Considerable attention has focused on the Byrd Rule, which prohibit
provisions with no fiscal effect or whose fiscal impact is merely incidental to
their non-budgetary policy purposes. The
Byrd Rule also could cause problems for amendments that have a clear fiscal
impact but that change the savings projected from the underlying bill and
possibly those that have the effect of taking money from one committee’s
jurisdiction and placing it in that of another.

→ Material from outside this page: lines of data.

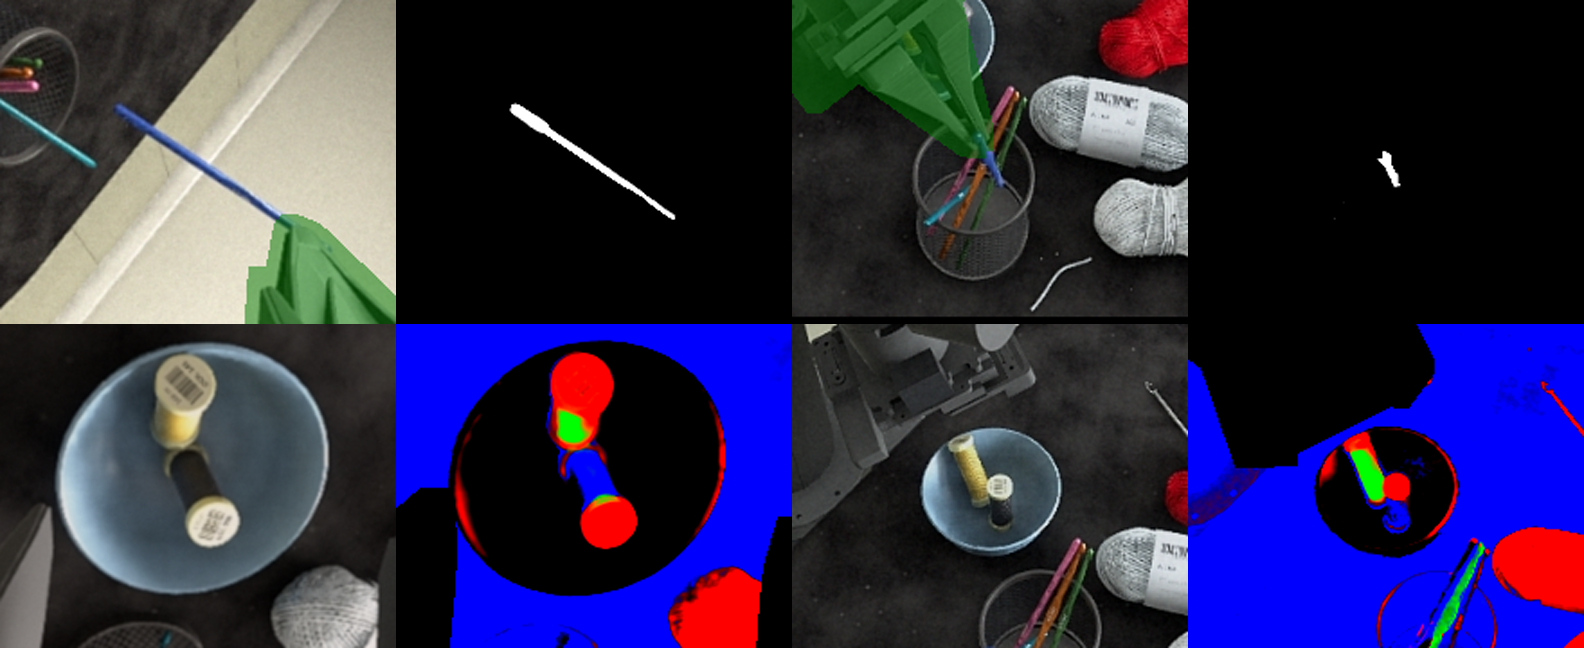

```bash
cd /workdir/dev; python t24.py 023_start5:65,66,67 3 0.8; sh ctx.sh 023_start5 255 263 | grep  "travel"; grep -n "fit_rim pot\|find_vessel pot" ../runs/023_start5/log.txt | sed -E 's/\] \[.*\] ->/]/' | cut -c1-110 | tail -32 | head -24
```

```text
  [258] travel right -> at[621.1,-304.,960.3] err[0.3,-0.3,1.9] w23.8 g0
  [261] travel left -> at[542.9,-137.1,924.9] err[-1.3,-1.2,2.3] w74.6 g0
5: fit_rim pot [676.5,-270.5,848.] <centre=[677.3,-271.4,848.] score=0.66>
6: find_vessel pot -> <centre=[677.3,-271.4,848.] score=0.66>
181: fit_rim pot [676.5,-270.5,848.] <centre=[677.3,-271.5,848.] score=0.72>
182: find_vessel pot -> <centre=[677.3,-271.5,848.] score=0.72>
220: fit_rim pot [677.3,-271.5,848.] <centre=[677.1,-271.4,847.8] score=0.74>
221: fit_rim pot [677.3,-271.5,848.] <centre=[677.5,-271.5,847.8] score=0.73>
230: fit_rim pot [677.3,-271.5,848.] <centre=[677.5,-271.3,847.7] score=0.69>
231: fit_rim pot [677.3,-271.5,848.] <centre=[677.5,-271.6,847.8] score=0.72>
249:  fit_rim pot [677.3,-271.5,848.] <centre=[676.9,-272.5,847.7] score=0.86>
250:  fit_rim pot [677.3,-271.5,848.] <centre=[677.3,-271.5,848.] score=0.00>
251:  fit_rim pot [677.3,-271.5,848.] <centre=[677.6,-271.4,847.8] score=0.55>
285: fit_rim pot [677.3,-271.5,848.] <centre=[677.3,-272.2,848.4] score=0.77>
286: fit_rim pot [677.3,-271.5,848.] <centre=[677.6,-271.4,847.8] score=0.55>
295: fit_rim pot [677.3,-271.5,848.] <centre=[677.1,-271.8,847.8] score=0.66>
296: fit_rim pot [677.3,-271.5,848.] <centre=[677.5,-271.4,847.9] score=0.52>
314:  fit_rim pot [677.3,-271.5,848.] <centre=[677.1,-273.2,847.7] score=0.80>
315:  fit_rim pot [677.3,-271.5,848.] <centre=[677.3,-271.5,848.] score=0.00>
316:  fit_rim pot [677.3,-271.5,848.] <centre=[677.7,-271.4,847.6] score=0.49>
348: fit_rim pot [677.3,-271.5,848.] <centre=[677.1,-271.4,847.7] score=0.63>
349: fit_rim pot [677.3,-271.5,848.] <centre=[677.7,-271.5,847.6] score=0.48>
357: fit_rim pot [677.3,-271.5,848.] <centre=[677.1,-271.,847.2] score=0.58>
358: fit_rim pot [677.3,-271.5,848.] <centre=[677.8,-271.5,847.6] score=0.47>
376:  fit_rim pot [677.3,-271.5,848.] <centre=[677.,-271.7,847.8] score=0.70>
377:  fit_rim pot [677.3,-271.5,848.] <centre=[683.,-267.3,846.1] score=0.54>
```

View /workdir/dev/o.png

These rules were written on the assumption that bills being debated
would be reported out of the various relevant authorizing committees; how they
fit with the extraordinary path Majority Leader McConnell has chosen is less
clear.
Also significant
are the Senate’s germaneness rules for reconciliation legislation. A full treatment of germaneness in the
reconciliation context would glaze over eyes faster than a CLE course on
parking law, but suffice it to say that the ability to add entirely new
material to the bill is limited. Motions
to strike, on the other hand, are liberally permitted. That means that no senators can excuse their vote
for a bill containing a troubling provision by claiming that they had no way to
get that provision removed.
Perhaps most
important is the timing of amendments.
Although senators are free to offer amendments at any time, few truly
significant amendments appear until the very last moment. That is true in an ordinary year, and that is
emphatically true this year with the Majority Leader placing a premium on
stealth. Once the time for debate has expired, the Senate holds one roll-call vote after another until all amendments have been addressed or withdrawn.
If you wait for
all, or virtually all, of the twenty hours of debate to be exhausted before
seeking a vote on your amendment, you can force senators to vote with almost no
public information about what is in the amendment. Typically, senators unanimously consent to
extend debate for two minutes (one each for proponents and opponents), but that
allows for little more than sound-bites.
Amendments accepted in a “vote-a-rama” can profoundly transform the
underlying legislation yet, absent any meaningful debate, senators retain plausible
deniability if troubling consequences of such an amendment later emerge.
This process
allows Majority Leader McConnell to wait until the very end to offer the
amendment he believes will get him to fifty votes and leave opponents no time
to mobilize opposition (much less get a score from the Congressional Budget
Office). The Majority Leader may file
several different amendments, or may have allies file several amendments, and
only disclose which one he wants to receive a vote at the very end.
It was the fear
that he would do just this that caused several Republicans across the
ideological spectrum to take the unusual step of declaring that they would vote
against the motion to proceed to debate a health care reconciliation bill. The fact that all but Sens. Susan Collins
(ME) and Lisa Murkowski (AK) voted for the motion to proceed suggests that Sen.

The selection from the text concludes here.